Posted at 11:39 pm by tress
Thursday, November 06, 2003
boredom eats away at your brain...
hey... i'm very bored... i really have no one to talk to at the moment..i'm just chillin' like a villain!!
jr's friend had a birthday last night...so they're out having some fun!! :)
well i thought i had a bunch of stuff on my mind, but now that i look deeper... there's nothing in there...so i guess i'll just leave it at that! i'll have something more to say soon i'm sure!
~*~ tress ~*~
Posted at 09:19 pm by tress
Sunday, November 02, 2003
i just got home from church and i'm getting ready to head out again, but i wanted to write some thoughts down before i took off!!
first off...last night was slightly depressing...i don't think a drunk guy understands how much power he has to emotionally hurt someone(me for example) last night j.r.(who i've metioned in my 1st entry) came online, and i said hi to him and he said hey back, and i asked him what he was doing and he never answered... then he left...that's not like him to do that, and it makes me wonder if somethings up...like maybe he doesn't really like me, and maybe he's "cheating" on me(if you can do that before you start going out with someone)...i can't decide if i can trust him yet, he hasn't really done anything to prove to me that i can trust him while he's a state away from me... :( i don't really know what to do, if i should proceed with the relationship if that's what he wants to do, or if i should back off either way..(if you have suggestions please let me know!!)
i guess i should get moving.... signing off...

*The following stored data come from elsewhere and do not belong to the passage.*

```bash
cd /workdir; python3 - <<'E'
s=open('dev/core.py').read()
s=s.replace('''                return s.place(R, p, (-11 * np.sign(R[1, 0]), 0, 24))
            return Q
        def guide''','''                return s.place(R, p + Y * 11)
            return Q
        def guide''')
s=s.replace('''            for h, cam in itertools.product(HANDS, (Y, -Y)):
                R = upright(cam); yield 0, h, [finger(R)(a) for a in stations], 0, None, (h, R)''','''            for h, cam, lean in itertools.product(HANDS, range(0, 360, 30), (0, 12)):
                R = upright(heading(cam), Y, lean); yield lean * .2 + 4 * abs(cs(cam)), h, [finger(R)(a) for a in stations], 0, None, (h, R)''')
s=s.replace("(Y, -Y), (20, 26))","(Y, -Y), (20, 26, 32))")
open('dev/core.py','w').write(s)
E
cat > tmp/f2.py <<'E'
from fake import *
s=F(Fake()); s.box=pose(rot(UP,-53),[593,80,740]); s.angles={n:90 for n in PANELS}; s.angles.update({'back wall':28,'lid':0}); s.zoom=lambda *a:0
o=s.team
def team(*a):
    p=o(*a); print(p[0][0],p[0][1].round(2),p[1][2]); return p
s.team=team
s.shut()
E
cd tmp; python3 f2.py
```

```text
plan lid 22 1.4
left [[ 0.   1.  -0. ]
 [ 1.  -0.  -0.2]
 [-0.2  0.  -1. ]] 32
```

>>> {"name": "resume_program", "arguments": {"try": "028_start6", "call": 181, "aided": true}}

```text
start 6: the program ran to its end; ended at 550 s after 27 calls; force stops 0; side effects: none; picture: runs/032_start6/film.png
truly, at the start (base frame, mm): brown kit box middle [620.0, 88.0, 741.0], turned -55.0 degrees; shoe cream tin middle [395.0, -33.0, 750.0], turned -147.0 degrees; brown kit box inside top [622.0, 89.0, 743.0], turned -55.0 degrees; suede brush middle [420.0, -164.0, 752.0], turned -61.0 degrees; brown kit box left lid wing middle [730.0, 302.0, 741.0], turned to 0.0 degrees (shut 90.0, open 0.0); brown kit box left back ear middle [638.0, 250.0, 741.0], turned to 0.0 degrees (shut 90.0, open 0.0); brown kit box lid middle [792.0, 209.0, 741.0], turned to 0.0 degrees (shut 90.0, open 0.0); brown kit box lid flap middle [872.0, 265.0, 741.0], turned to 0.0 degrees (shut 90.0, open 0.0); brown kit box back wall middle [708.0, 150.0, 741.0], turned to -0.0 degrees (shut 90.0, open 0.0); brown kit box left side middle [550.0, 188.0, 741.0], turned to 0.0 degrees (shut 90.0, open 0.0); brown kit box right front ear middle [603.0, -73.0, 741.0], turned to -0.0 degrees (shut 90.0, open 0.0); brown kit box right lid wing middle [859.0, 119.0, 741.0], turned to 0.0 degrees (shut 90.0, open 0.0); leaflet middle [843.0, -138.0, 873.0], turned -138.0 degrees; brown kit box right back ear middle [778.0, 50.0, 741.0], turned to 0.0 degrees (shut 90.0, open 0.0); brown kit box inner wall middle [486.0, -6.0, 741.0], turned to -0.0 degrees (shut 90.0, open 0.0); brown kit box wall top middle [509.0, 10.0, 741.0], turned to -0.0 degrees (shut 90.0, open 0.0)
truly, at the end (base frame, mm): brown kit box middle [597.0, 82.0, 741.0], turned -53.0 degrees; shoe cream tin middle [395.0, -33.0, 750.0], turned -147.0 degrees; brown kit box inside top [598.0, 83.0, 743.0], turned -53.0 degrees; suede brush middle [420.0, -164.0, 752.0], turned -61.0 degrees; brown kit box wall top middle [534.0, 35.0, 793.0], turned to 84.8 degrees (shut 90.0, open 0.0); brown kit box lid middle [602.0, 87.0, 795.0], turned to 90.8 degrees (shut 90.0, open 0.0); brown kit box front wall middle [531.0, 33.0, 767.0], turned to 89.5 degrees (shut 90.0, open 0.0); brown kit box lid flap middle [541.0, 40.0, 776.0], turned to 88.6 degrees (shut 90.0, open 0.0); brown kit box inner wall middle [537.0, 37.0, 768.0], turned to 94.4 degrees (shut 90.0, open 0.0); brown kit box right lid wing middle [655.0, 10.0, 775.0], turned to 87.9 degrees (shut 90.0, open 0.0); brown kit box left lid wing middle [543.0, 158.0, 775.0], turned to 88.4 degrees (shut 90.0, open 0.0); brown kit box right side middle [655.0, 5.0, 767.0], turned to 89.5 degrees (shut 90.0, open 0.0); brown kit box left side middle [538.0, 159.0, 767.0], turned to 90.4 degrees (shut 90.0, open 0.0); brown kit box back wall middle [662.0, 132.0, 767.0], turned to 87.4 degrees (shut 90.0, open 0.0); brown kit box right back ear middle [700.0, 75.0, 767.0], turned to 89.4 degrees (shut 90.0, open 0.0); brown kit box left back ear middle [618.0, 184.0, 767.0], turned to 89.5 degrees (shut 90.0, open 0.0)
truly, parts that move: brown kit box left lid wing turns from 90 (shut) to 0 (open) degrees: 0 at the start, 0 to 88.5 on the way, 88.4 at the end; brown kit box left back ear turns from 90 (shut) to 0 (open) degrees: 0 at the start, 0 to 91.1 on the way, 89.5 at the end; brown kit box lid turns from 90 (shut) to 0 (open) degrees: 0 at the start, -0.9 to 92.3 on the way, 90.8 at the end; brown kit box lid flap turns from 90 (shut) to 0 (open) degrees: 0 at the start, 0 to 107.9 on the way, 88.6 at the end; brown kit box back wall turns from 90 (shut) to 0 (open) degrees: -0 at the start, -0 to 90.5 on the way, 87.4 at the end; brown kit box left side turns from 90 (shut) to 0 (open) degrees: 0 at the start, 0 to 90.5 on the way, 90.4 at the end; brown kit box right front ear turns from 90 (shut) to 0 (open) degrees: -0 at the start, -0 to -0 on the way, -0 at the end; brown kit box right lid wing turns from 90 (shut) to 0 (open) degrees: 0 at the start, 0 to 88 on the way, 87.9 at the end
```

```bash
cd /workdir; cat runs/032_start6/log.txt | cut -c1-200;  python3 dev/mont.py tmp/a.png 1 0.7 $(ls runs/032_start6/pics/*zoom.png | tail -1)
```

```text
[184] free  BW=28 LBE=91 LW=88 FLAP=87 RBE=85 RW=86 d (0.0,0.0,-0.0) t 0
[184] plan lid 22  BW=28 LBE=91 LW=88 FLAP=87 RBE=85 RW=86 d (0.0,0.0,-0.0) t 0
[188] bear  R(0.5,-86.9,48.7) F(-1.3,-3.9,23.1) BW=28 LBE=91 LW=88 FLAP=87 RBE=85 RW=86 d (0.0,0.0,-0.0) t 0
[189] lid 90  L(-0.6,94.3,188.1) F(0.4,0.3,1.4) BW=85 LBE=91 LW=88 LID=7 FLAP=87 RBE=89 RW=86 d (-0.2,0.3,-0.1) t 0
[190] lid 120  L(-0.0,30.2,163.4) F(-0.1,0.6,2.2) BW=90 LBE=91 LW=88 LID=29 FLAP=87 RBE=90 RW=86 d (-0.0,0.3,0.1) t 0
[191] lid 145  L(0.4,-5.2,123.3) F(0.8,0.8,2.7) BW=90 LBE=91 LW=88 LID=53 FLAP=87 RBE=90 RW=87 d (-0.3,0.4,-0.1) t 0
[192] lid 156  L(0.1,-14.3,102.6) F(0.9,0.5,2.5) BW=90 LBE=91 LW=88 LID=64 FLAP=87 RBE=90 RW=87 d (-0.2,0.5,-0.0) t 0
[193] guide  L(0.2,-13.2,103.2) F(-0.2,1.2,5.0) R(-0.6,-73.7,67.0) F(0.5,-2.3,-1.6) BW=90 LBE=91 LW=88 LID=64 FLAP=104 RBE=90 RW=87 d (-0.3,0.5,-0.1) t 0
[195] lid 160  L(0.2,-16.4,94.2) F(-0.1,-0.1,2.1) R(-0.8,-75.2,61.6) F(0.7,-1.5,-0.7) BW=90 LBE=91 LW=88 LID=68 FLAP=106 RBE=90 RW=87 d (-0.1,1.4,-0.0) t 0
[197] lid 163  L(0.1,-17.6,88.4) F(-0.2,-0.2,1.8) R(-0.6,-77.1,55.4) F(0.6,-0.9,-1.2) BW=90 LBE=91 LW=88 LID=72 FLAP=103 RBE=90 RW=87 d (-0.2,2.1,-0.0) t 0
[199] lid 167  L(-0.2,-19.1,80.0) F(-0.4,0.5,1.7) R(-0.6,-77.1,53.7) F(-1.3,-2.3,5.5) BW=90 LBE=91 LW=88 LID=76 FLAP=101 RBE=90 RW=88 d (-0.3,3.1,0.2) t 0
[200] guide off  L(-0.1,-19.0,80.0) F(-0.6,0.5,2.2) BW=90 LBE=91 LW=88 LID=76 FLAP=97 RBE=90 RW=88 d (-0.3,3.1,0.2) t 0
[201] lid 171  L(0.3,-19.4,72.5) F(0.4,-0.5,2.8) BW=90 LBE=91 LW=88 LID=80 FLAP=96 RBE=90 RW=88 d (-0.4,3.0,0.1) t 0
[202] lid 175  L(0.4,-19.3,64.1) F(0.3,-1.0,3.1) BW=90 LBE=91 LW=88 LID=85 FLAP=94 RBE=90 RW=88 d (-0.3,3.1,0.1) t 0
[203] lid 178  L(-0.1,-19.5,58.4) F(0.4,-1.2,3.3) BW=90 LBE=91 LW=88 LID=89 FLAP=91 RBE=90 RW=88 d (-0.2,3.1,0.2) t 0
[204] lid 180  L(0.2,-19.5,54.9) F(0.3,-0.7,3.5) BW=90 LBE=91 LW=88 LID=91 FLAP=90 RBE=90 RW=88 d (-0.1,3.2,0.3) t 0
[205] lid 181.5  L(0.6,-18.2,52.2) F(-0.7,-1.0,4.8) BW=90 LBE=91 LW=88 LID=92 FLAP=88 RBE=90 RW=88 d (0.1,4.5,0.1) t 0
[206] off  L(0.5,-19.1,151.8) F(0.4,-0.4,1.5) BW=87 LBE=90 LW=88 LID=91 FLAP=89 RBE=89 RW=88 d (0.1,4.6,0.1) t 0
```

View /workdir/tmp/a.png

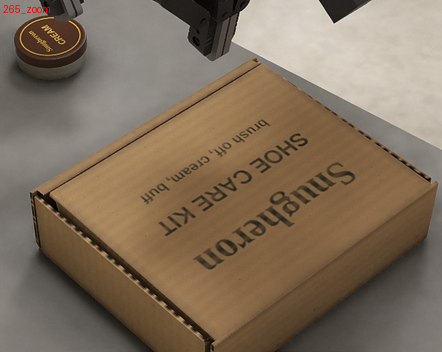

Posted at 12:51 pm by tress
Saturday, November 01, 2003
i've been looking for colleges recently. i have sent in my application for SCC, and I want to go to school in oklahoma after i finish at SCC. i told my mom that and she laughed at me! the college in oklahoma is the only college that i have found that offers a degree in commercial photography... the college is not the main reason why i want to go to oklahoma...but it's a big part of it, the main reason why i even started looking at schools in oklahoma is because of j.r.(my guy friend). but my mom seems to think that i won't go to oklahoma...would she rather i go to florida, or california..or someplace farther away?! b/c i will if that's what she wants! but b/c of my parents... i don't think j.r. and i will be able to make it work! i really really want to, b/c i like him... and i'm pretty sure he likes me, maybe not as much, but i think he does like me enough. although sometimes he doesn't seem like he wants to talk to me, i think maybe he still wants to have a relationship with me, but the whole state between us isn't helping any!! i get depressed sometimes when i think about him b/c i know it's going to be hard to get to him, but other times it makes me happy to think about him, and stuff that he says sometimes, sometimes he says exactly the right thing to make me feel like i'm on top of the world...but then other times he'll bring up an ex girlfriend or something(and i do it too) my heart will sink back down to where it was before. right now if i could have anything, it would be to make it possible to be together more often!